The survey shows possible mismatches between presidents' top concerns and the actions they've taken so far in response. Asked which steps they had taken (as of last week) as the coronavirus impact cascaded on their campuses, their overwhelming focus has been on closing down their campuses and bringing students and employees back from abroad (or barring them from going).

Far fewer, though (43 percent), said they had taken steps to invest in new online learning resources, which may be because they already had the technology to conduct the sort of remote learning most have embraced in the short term, focused on using videoconferencing technology to stream synchronous instruction.

But only 18 percent said they had invested in additional mental or physical health resources, which seems potentially at odds with their concerns about student and faculty mental health. That's especially true given that many colleges acknowledge having inadequate counseling and other resources to deal with mental health issues in the best of times.

That may not change any time soon.

Presidents who had not yet taken the actions outlined above were asked how likely their institutions were to take those same actions in the future. Of the large majority of presidents who said they had not yet invested in additional physical or mental health resources, fewer than half, 44 percent, said they expected to do so down the road.

Chuck Staben, a professor of biological sciences and former president at the University of Idaho, said it "didn't make much sense" to him that presidents were identifying mental health "as the key issue and not investing [in] it." He said he suspected campus leaders "also see this financial problem looming and don't want to invest at a time when they don't know what their finances will be," but added, "You have to invest to address your problems. If you all see this as the big problem, it's surprising you’re not investing."

Mitchell of ACE said he believed many institutions have invested significantly in student mental health pre-coronavirus, in response to growing demand for services. So "as institutions look at where are the holes they need to fill," he said, "happily student mental health is not at the front of the line because of the investments they’ve already made."

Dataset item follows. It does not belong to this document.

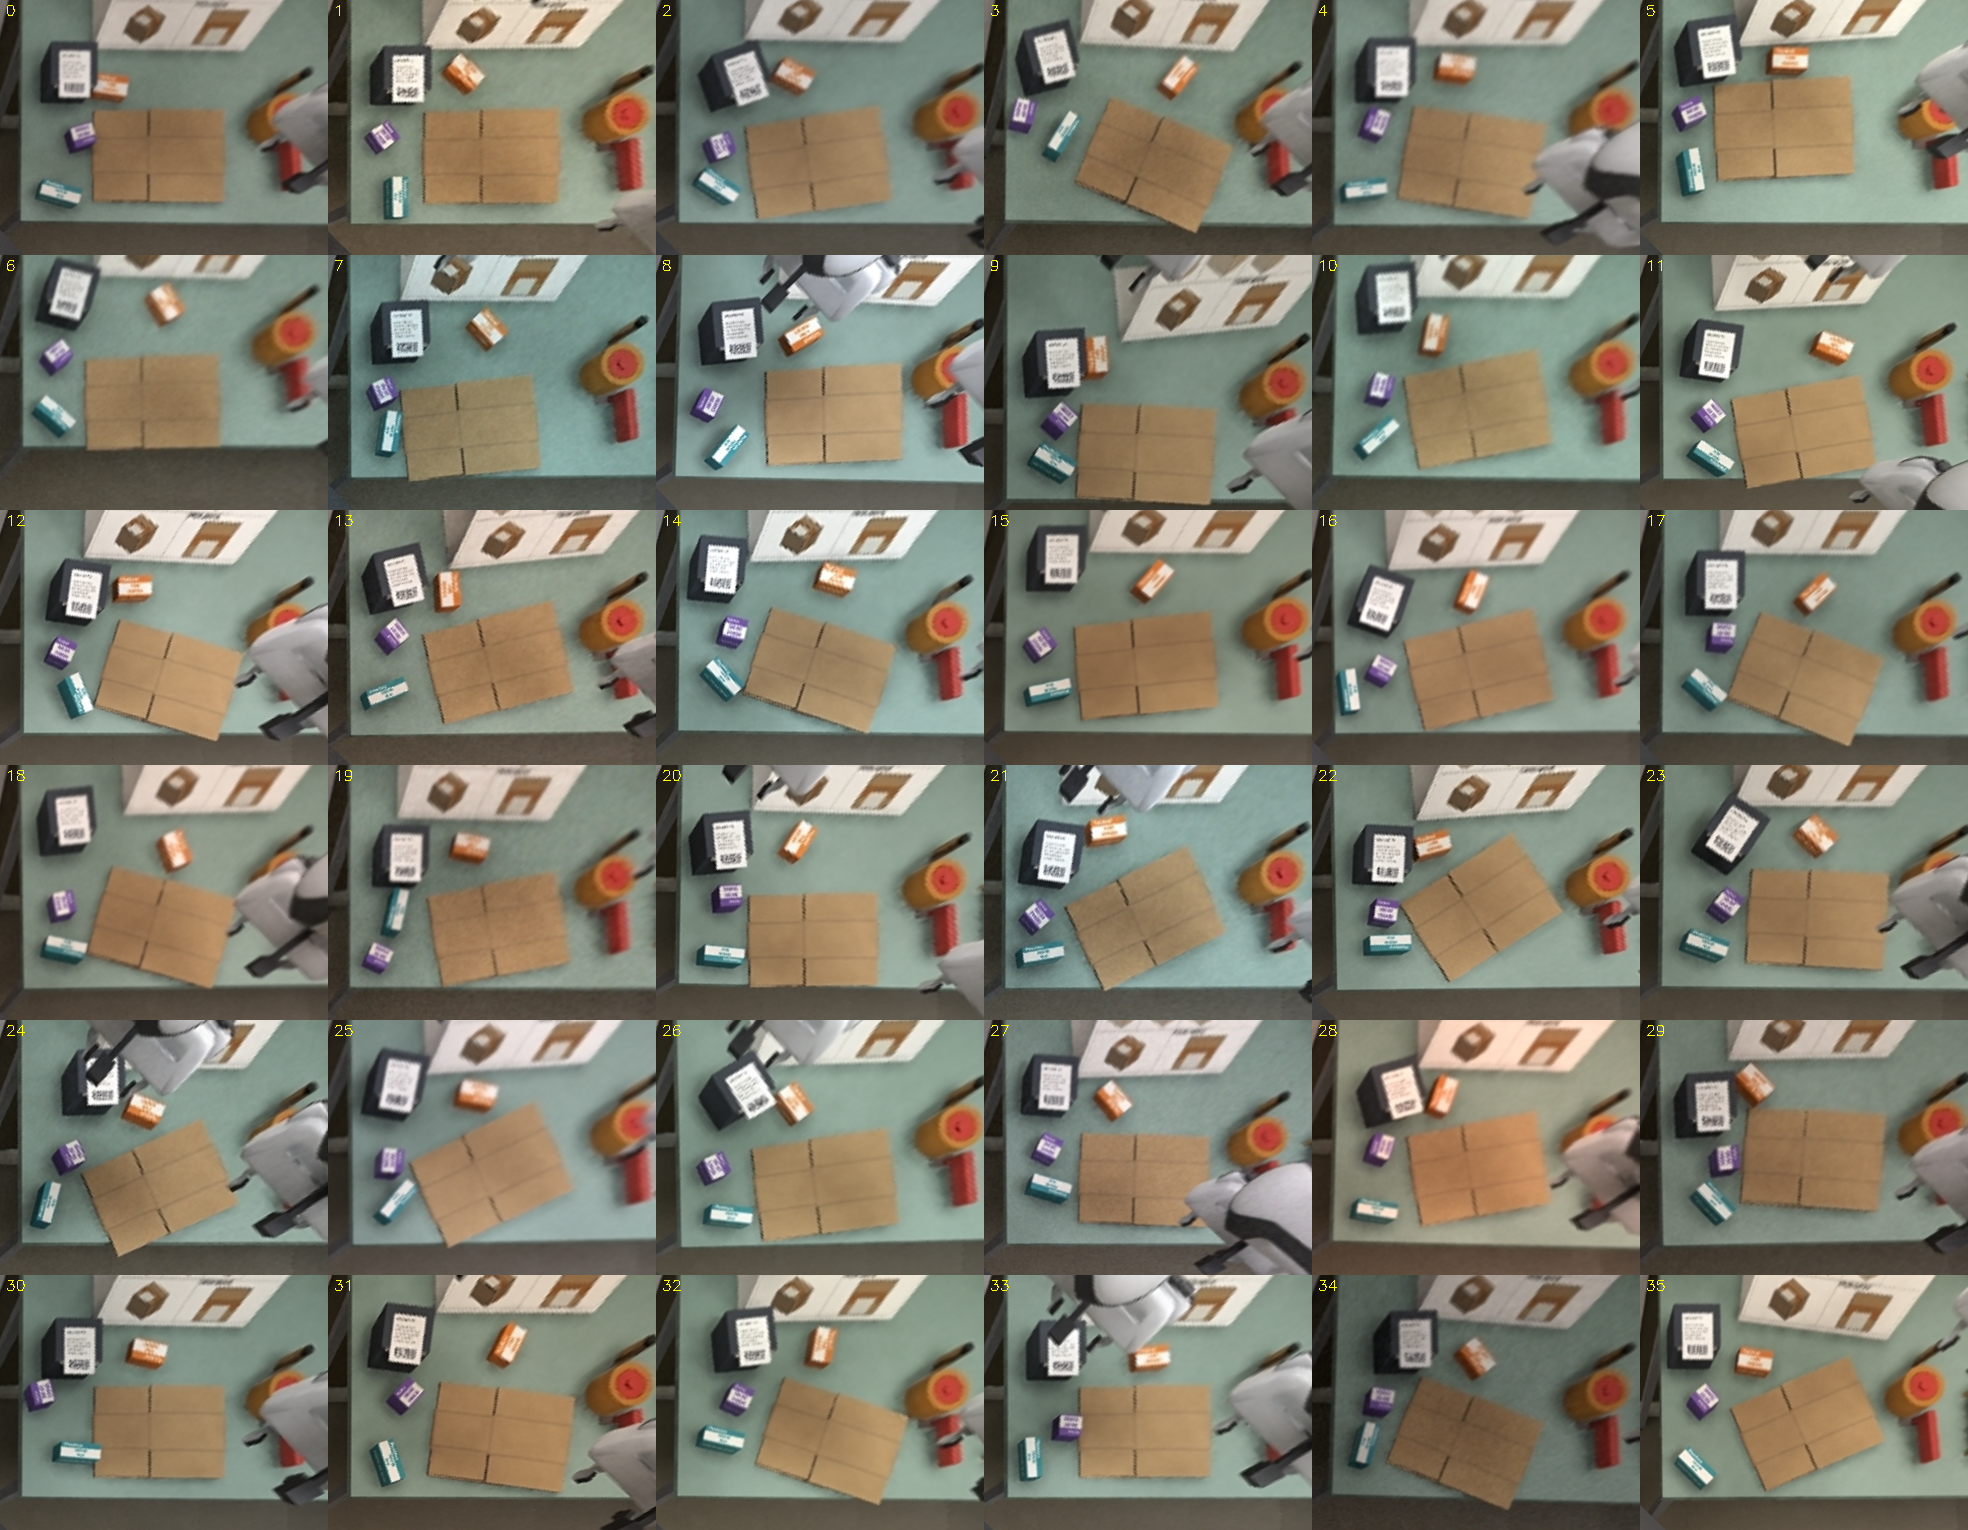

But that doesn't mean responding to student mental health concerns will be easy for institutions or presidents, Mitchell said. "Just as it's hard to move classes online, it's even harder to think about how you take all of your student supports and take them online," he said. "Presidents are grappling with taking forms of engagement that have formerly been campus-based and turn[ing] them into services online or at a distance."

Going Virtual in a Hurry

As seen in the chart above, almost every college ended in-person instruction as the coronavirus hit and moved all teaching and learning into remote or virtual settings, typically after pausing instruction over planned or extended spring breaks to help prepare professors and students alike for the transition. In general, Inside Higher Ed's reporting suggests that the process has generally gone smoothly in its early days, with relatively few complaints from students or significant interruptions in delivery.

While faculty support for technology-enabled learning is historically very mixed, as Inside Higher Ed's annual surveys of faculty views on technology show, that does not appear to be the case in this situation, with fewer than a quarter of presidents saying they found it challenging to get faculty buy-in for the sudden move to remote learning.

But three-quarters of presidents said they found it either very or somewhat challenging to train instructors who are less familiar with digital delivery. Inside Higher Ed's 2019 Survey of Faculty Attitudes on Technology found that fewer than half of professors had taught an online course, and on some campuses that figure is likely to be much higher.

The other significant challenges presidents identified around the move to remote learning had to do with students. Slightly more than two-thirds of campus leaders (69 percent) said they viewed ensuring student access as a challenge, but a greater number, 81 percent, expressed concern about maintaining student engagement.